Greenpeace issued a communiqué on Feb. 1, just after the minister announced the new policy, expressing its fears that Spain would return to the bad old water management policies, and that lower standards would be applied to environmental impact assessments for future development projects.
“After the minister’s speech, it is clear that the present government regards environmental policies as an obstacle to economic development, and not as an opportunity to overcome the crisis,” Rodríguez said.
“While we wait for the details of the ministry’s strategy to emerge, Greenpeace will vigorously oppose any measure that would lead to lower levels of environmental protection than those that have been achieved so far, especially if they involve the Coastal Law, the fight against climate change or regulation and control of overfishing.”
According to Greenpeace, the Rajoy government’s stated intentions strike at the basic principles of the defence of the Mediterranean coastline, and of public use of the coast.
This interpretation is based on the premise that increasing the number of coastal concessions and relaxing their conditions, especially in the tourism industry, “will accelerate the loss of the land-sea public domain and open the door to new forms of land use on the coast, leaving the Coastal Law without effect.”
Greenpeace particularly criticises the ambiguity and vagueness in the minister’s speech; “when he said ‘curbing economic activity on the coast does not guarantee conservation,’ he is opening the door to new urbanisation projects,” Rodríguez said.
In Greenpeace’s view, such a prospect would affect the environmental health of the “saturated” Spanish coastline.
The NGO also complains that the minister did not clarify whether he supports a 30 percent reduction in European greenhouse gas emissions by 2020, as a way of mitigating climate change.

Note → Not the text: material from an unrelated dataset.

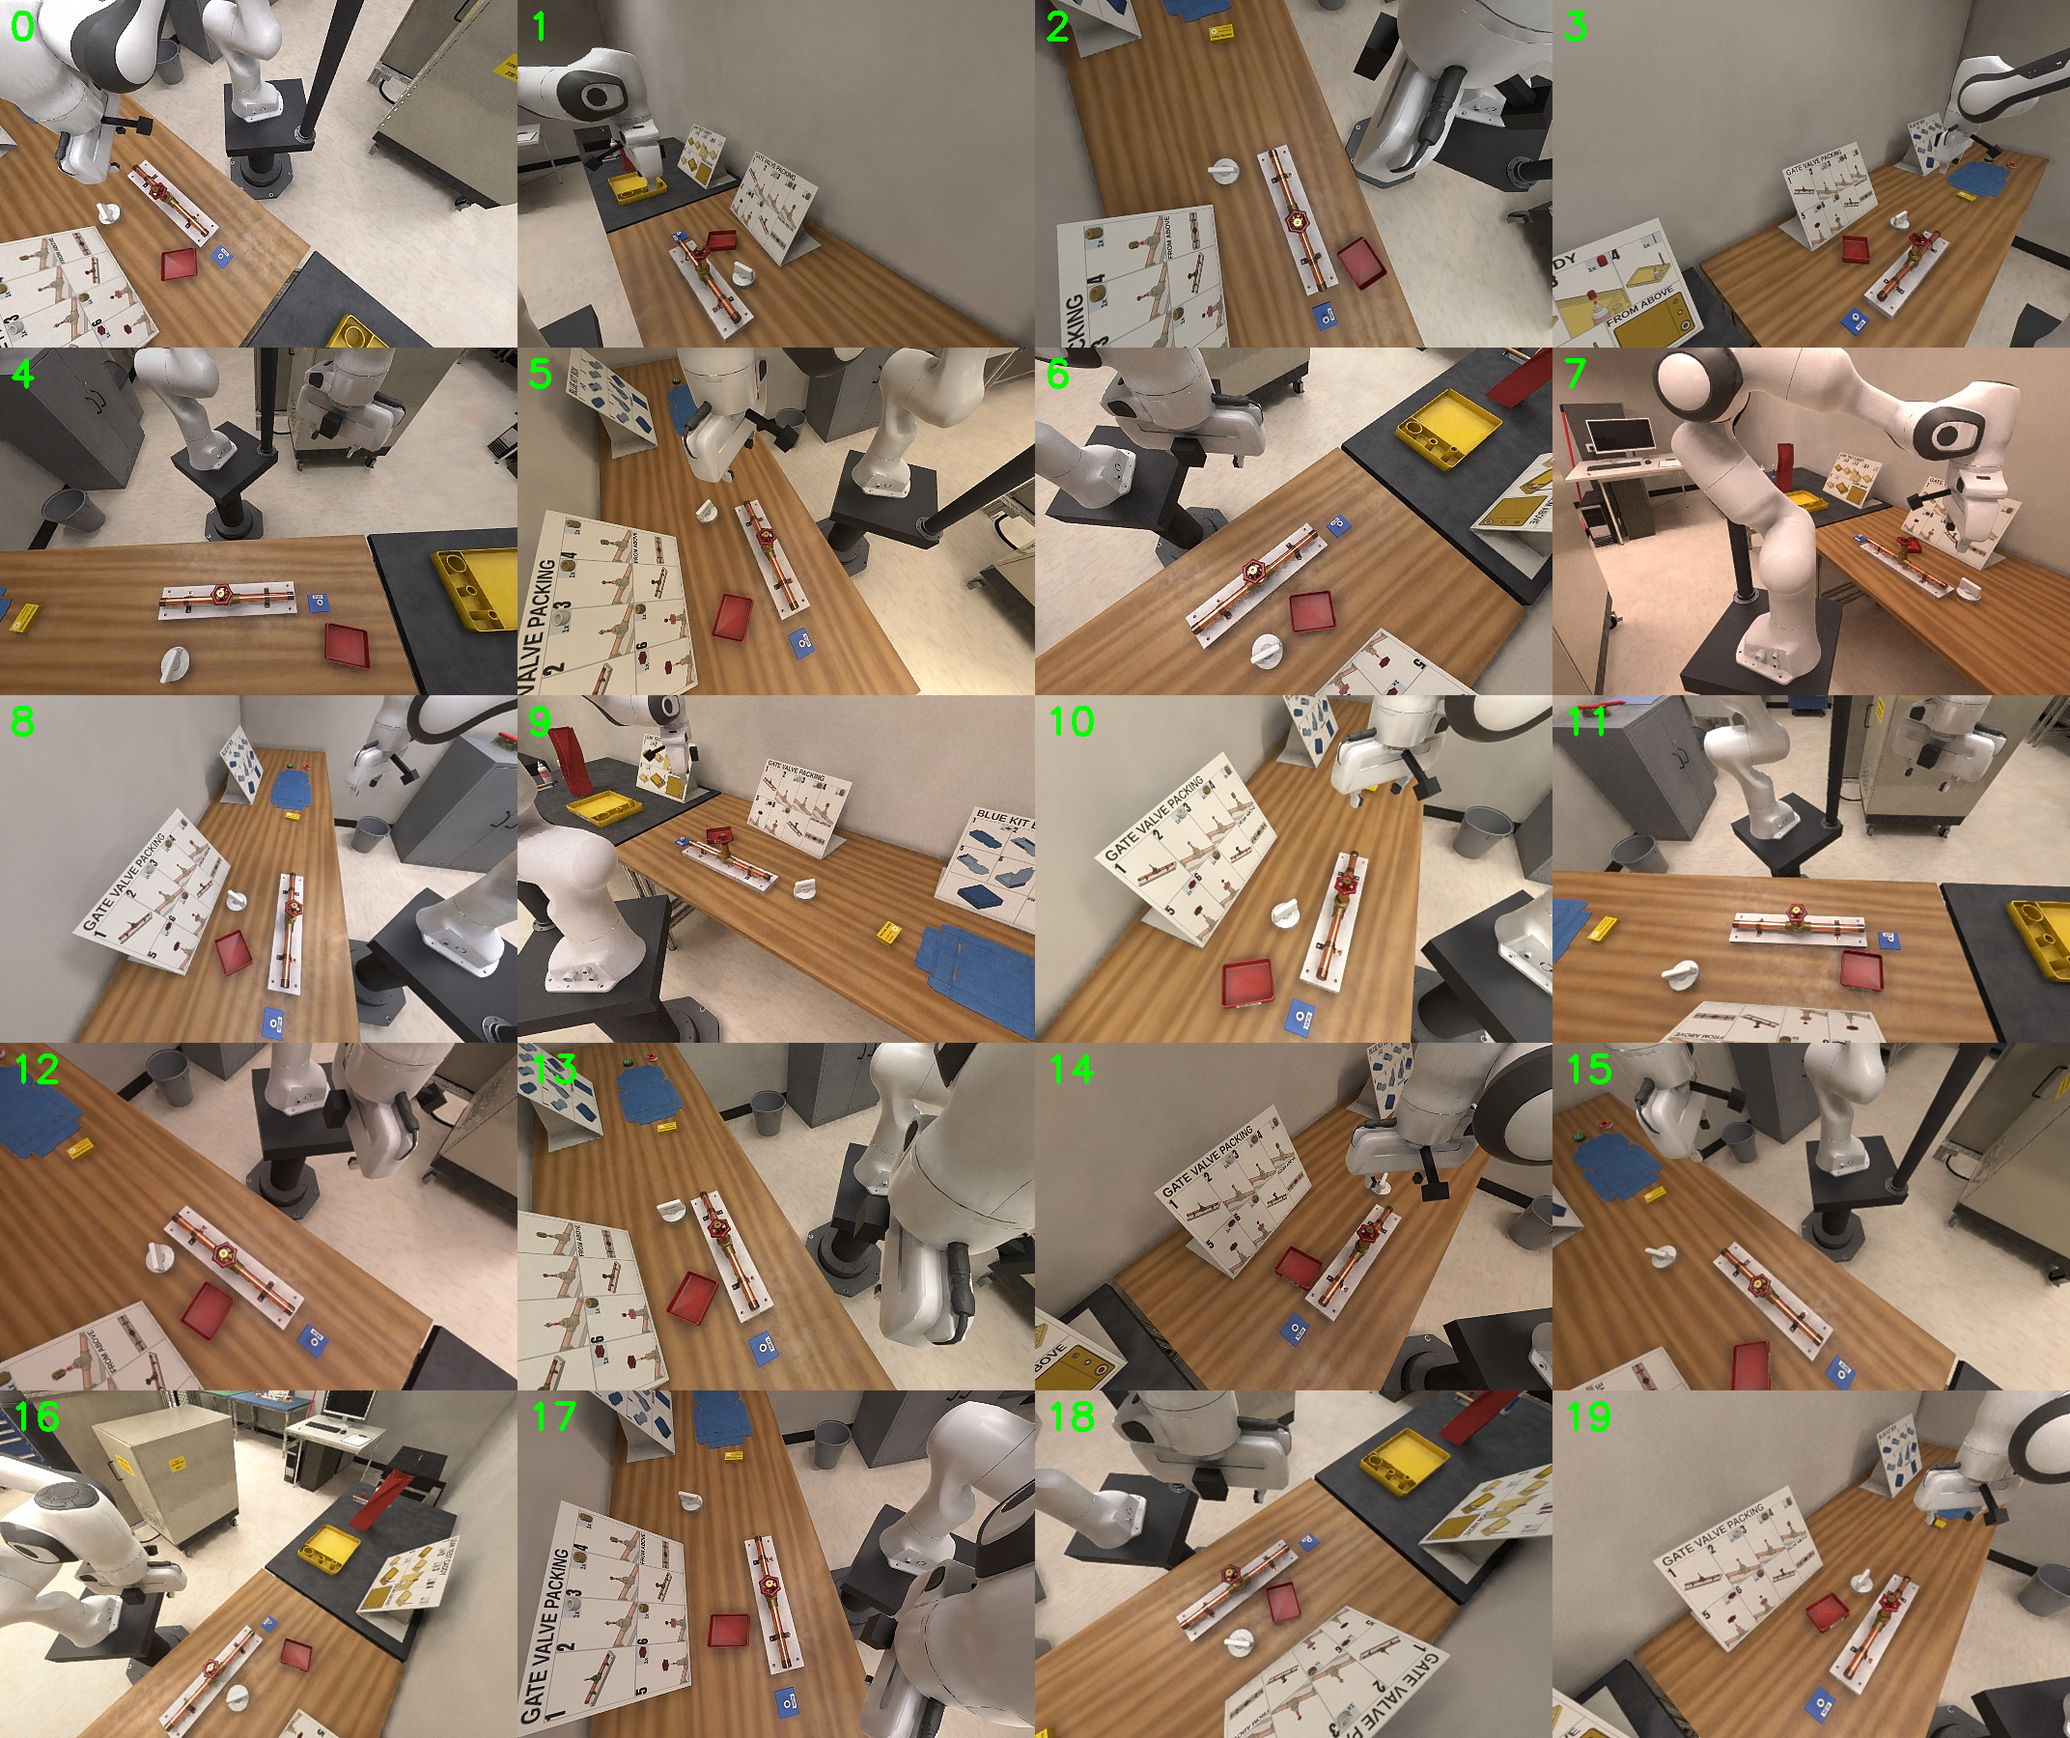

“This omission is striking when, two days before the minister’s speech to parliament, the European Commission published a study showing clear economic benefits for each of the EU member states from intensifying the fight against climate change,” Rodríguez said.
That is why Greenpeace is calling on the government to end public subsidies to dirty industries, and to commit itself to ensuring that new emissions rights granted to the electricity sector after 2012, are all allocated by auction.
In 2009 it was determined that electricity companies would cease to have free emissions rights from 2013. Spanish electricity generating companies will need to buy emissions rights for an estimated 104 million tonnes of carbon dioxide (CO2) next year, at a cost of some 2.8 billion dollars.
The PSOE environment secretary, Hugo Morán, said “the minister’s strategy of demolishing all current environmental legislation poses the greatest risk to the future viability of our country’s principal economic pillars: agriculture and tourism.”
Meanwhile, the regional environment minister for Andalusia, José Díaz, said that if the government’s reform package goes through, it will “set Spain back 40 years in terms of environmental policy.”